Son günlerde sosyal medyada sıkça dolaşan bir haber var: Almanya’da üç doz Kovid-19 aşısı olan bireylerin erken emekli olabileceği yönünde iddialar. Haberin içeriği tartışmalı olsa da, Almanya’nın pandemi sonrası sağlık durumu ve iş gücü dengesine dair yeni emeklilik modelleri üzerinde çalıştığı bir gerçek.

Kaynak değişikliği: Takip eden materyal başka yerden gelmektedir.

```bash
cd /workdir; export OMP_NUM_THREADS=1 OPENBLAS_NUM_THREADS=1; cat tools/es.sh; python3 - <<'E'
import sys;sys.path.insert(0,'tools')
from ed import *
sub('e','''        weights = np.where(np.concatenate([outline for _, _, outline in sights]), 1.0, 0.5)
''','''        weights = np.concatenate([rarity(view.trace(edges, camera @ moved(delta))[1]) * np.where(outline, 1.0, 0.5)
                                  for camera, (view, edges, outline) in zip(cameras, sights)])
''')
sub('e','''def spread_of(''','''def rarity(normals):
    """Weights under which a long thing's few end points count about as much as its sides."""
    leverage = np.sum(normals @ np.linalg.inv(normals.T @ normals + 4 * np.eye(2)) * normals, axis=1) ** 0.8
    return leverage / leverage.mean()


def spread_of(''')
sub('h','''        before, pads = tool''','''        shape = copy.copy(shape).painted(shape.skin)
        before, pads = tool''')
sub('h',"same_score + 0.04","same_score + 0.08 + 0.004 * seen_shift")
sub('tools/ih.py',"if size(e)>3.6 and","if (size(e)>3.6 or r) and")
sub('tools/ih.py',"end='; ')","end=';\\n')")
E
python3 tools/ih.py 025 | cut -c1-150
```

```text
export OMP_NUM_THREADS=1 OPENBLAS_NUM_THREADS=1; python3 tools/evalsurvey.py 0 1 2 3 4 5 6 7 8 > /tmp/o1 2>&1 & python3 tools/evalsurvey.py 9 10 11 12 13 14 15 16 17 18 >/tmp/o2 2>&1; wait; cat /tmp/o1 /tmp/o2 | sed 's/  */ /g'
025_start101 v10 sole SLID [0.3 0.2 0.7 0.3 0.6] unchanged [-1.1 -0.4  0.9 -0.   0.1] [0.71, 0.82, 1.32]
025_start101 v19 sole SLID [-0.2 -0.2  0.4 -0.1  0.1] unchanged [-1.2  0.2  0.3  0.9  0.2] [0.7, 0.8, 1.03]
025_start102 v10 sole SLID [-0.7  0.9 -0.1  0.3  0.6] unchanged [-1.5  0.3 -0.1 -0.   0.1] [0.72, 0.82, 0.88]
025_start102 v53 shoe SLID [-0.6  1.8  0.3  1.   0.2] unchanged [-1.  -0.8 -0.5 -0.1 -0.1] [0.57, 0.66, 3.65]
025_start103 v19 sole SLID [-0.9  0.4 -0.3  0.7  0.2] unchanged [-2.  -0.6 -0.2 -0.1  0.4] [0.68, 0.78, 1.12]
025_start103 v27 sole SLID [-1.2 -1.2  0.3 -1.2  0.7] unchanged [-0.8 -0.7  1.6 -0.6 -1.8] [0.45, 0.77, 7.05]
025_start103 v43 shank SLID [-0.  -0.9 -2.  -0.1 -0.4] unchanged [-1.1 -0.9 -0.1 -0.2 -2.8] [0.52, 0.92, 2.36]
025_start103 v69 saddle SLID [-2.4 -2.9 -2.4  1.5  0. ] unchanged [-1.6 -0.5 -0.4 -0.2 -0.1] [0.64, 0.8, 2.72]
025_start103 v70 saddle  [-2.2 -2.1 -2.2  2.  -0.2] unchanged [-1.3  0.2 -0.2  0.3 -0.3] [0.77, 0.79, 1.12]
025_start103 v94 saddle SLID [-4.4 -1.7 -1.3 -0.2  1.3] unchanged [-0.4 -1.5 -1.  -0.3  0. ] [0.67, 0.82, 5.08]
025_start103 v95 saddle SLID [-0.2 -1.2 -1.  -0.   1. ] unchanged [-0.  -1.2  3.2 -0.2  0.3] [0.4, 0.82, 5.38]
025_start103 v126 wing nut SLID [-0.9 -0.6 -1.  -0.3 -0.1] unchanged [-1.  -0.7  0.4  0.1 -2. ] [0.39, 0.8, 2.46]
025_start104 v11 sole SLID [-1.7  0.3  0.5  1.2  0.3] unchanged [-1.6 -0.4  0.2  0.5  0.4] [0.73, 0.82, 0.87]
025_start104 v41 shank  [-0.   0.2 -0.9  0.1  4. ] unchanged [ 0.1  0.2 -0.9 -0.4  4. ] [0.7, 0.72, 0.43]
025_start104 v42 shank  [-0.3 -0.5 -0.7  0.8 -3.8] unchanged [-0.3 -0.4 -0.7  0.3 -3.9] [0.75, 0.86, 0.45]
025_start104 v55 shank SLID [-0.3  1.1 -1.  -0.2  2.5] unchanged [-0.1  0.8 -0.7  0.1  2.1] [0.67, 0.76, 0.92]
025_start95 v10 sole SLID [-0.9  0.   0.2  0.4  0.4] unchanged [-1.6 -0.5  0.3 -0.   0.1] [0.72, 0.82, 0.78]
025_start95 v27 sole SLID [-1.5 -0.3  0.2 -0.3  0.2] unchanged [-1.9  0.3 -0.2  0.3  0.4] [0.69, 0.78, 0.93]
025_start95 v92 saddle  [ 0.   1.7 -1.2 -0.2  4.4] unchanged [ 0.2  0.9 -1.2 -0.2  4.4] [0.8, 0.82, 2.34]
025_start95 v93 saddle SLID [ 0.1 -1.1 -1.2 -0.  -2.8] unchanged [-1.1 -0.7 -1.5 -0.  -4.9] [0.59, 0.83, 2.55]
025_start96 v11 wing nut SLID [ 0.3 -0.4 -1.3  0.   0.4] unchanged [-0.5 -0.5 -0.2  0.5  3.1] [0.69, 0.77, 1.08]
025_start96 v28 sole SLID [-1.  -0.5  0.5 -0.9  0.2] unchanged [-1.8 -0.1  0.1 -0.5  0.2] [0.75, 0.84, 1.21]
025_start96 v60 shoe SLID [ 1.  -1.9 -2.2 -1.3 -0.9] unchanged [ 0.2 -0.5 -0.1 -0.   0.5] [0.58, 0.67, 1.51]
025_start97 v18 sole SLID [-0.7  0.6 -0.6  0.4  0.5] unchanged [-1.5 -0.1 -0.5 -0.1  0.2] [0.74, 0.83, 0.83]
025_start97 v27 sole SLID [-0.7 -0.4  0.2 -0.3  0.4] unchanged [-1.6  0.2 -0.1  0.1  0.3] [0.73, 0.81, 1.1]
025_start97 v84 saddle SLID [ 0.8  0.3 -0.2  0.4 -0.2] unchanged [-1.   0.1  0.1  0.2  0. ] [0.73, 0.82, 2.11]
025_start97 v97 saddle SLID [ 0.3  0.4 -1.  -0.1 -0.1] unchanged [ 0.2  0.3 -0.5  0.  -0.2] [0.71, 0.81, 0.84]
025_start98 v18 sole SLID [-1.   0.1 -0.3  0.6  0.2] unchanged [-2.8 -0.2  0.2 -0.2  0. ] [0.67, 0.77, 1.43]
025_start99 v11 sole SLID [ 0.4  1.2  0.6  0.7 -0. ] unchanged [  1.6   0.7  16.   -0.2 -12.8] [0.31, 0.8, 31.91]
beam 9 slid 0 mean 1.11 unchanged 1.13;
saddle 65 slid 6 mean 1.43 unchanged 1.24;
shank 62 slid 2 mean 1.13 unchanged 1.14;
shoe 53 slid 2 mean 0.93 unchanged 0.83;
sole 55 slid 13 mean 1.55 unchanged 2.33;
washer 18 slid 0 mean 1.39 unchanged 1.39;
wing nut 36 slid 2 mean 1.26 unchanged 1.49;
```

İddialara göre, özellikle pandemi sürecinde yoğun çalışan kesimlerde, erken emeklilik bir “sağlık hakkı” olarak gündeme alınıyor. Almanya gibi sosyal güvenlik sistemi güçlü olan ülkelerde bu tür yaklaşımlar zaman zaman tartışma yaratabiliyor.
Peki ya Türkiye?
Türkiye’de son yıllarda emeklilik sistemi deyince akla ilk gelen başlık EYT (Emeklilikte Yaşa Takılanlar). 2023 yılında çıkan düzenleme ile EYT’lilerden yaş şartı kaldırıldı ve yüz binlerce kişi emekli oldu. Ancak bu düzenlemeden sonra, sisteme giriş koşulları halen prim günü + sigorta başlangıç yılı + yaş üçgeniyle belirleniyor.
Kadınlar için: 20 yıl sigortalılık + 5000-7200 prim günü (giriş tarihine göre değişiyor)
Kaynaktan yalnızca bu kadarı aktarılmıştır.